Drew actually saw him take his first step before I
did. I was running him bathwater when my phone rang. Nicky was standing by the
tub, trying to reach the water. I walked to the other side of the bathroom to
get him a towel when Drew stopped me.

“Morgan! Turn around.” I turned just in time to see
Nicky’s little naked butt move from the tub to the toilet in three wobbly
steps. Of course, his hands went right to the toilet water.

It wasn’t the memento I wanted of his first steps,
but at least Drew got to see it too.

***

I anticipated Thursday morning for days, thinking
about Drew describing my return, anxious to hear his feelings and thoughts
about my reappearance.

I talked first, explaining to Deidra and Drew about
coming out of the coma not knowing who anyone was, including myself.

Drew stood and walked away from us to face the
dumpster alley, resting his head on the windowsill. Drew began his story, “Five
weeks, I waited for this day. Five weeks I waited for her to wake from a coma.
Staring myself down in the mirror, I thought about how I was going to feel when
she was finally awake. The last few weeks wreaked havoc on my sanity. I was
feeling emotions and thinking about things I’d never thought about, ever. Could
I hang onto it when she opened her eyes and saw me? Did I want to?

‘You ready? Callaway is coming up the lane now,’
Derik asked, tapping on the door.

‘Why the hell is he even going? He can’t even be in
the room when they wake her,’ I complained, straightening my tie.

‘She’s his granddaughter. He wants to be there.’

‘Great. And we just have to arrive in a limo,’ I
grumbled again as the car pulled to the front door to pick Derik and me up.”

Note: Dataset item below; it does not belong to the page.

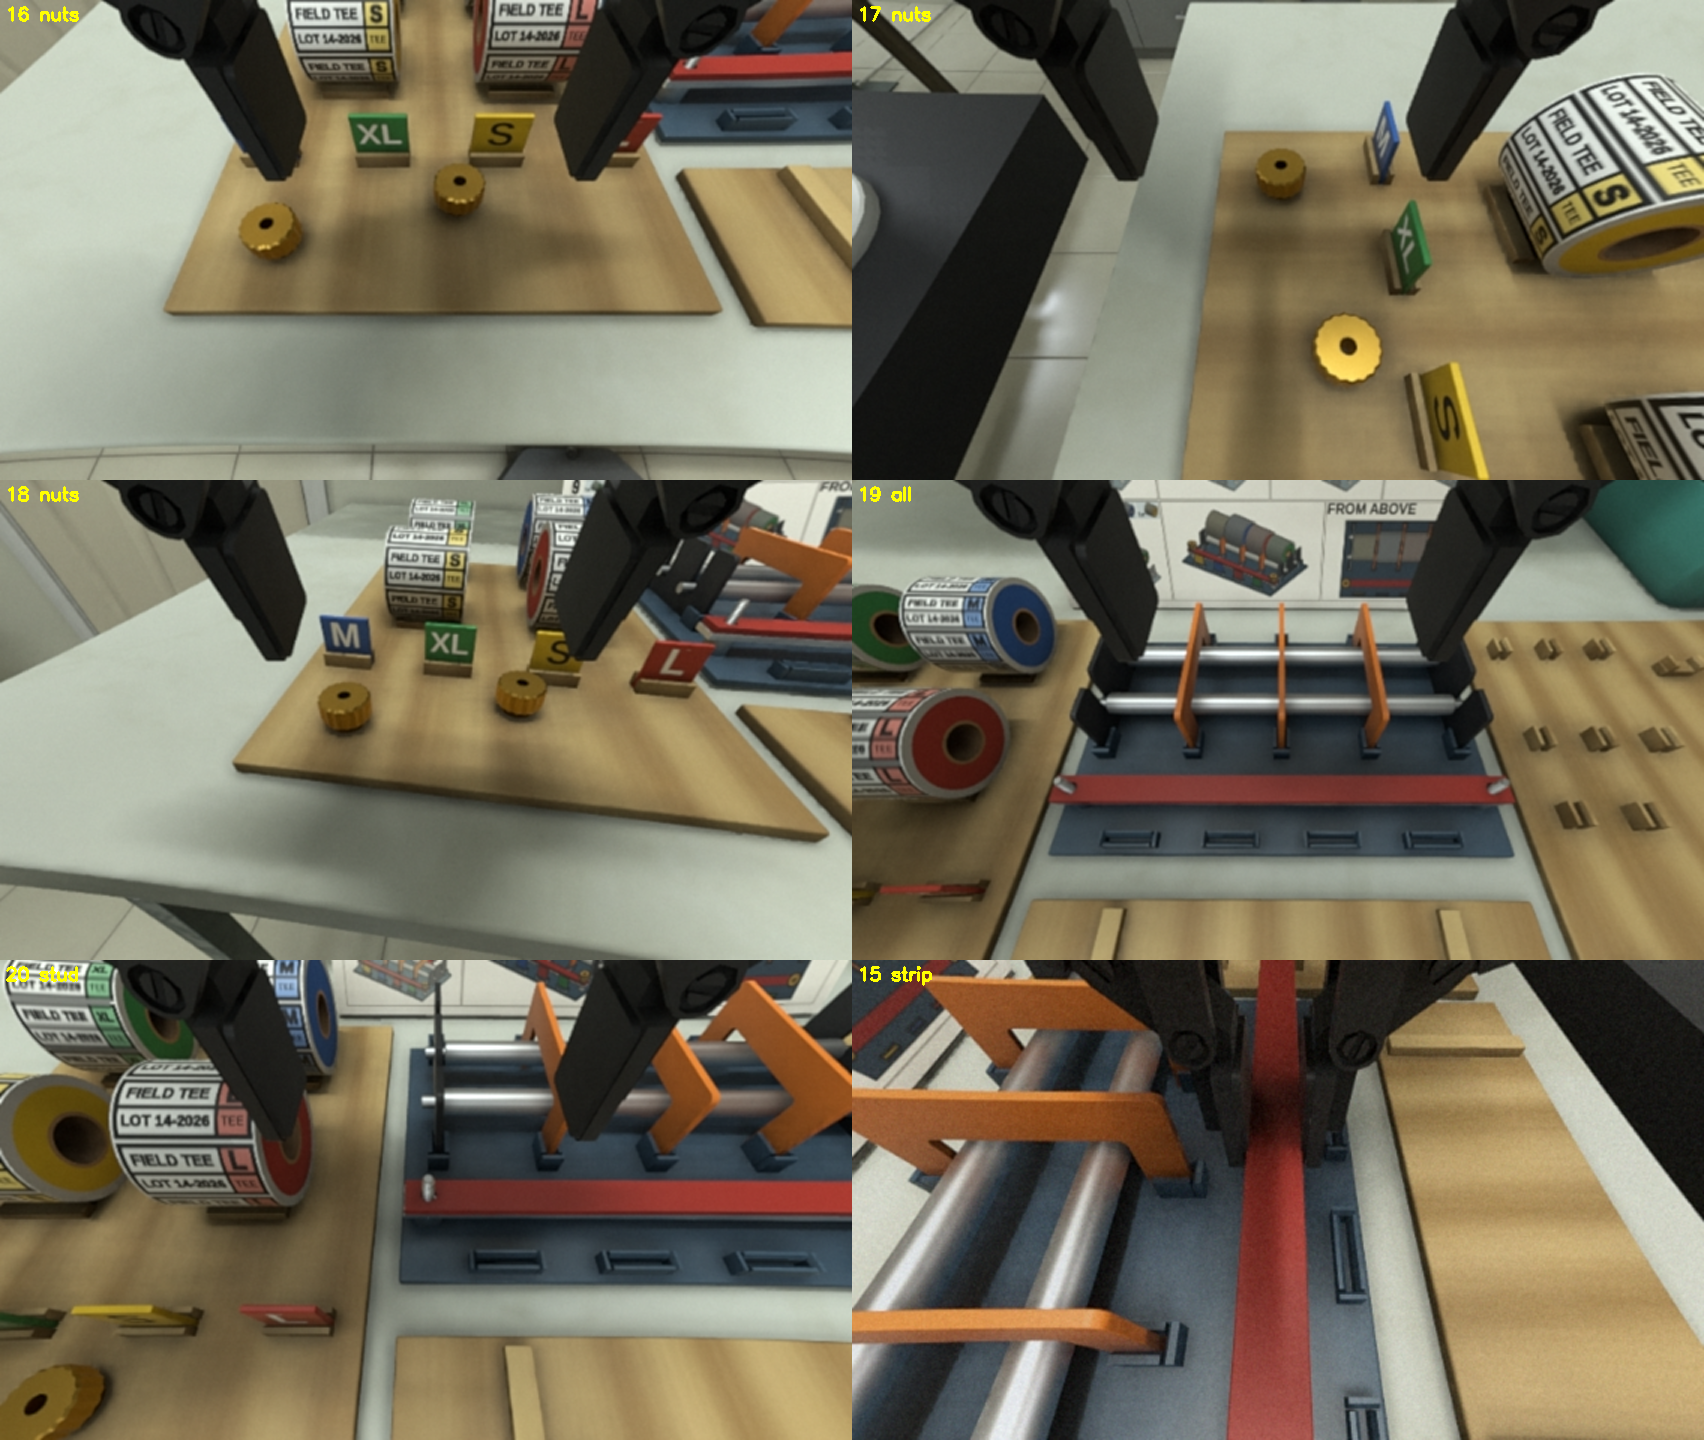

“Derik was there when I woke?” I asked,
interrupting.

“Yes, that was when I thought he was my friend,”
Drew replied without stopping. “I felt like I was waiting for my first born,
twisting my fingers, anticipating Morgan’s reaction when she saw me. What if
she freaked out? What if she blurted the whole truth and disclosed our hidden
past?

The remorseful feelings were asphyxiated quickly.
Morgan gagged and choked as the tube was removed from her throat. That was the
last stage of her being woken from her medically induced coma.

‘Maybe you should come a little closer. It might be
good for her to see a familiar face when she wakes,’ Dr. Tharp coaxed, as he
watched her confused expression.

Taking a step closer, I wasn’t sure what to do. I
didn’t know how to play this role, nor did I know what Morgan was going to do
when she woke. I wasn’t feeling sorry anymore, that’s for sure. Was she really
going to play this card? I wasn’t buying it for a second.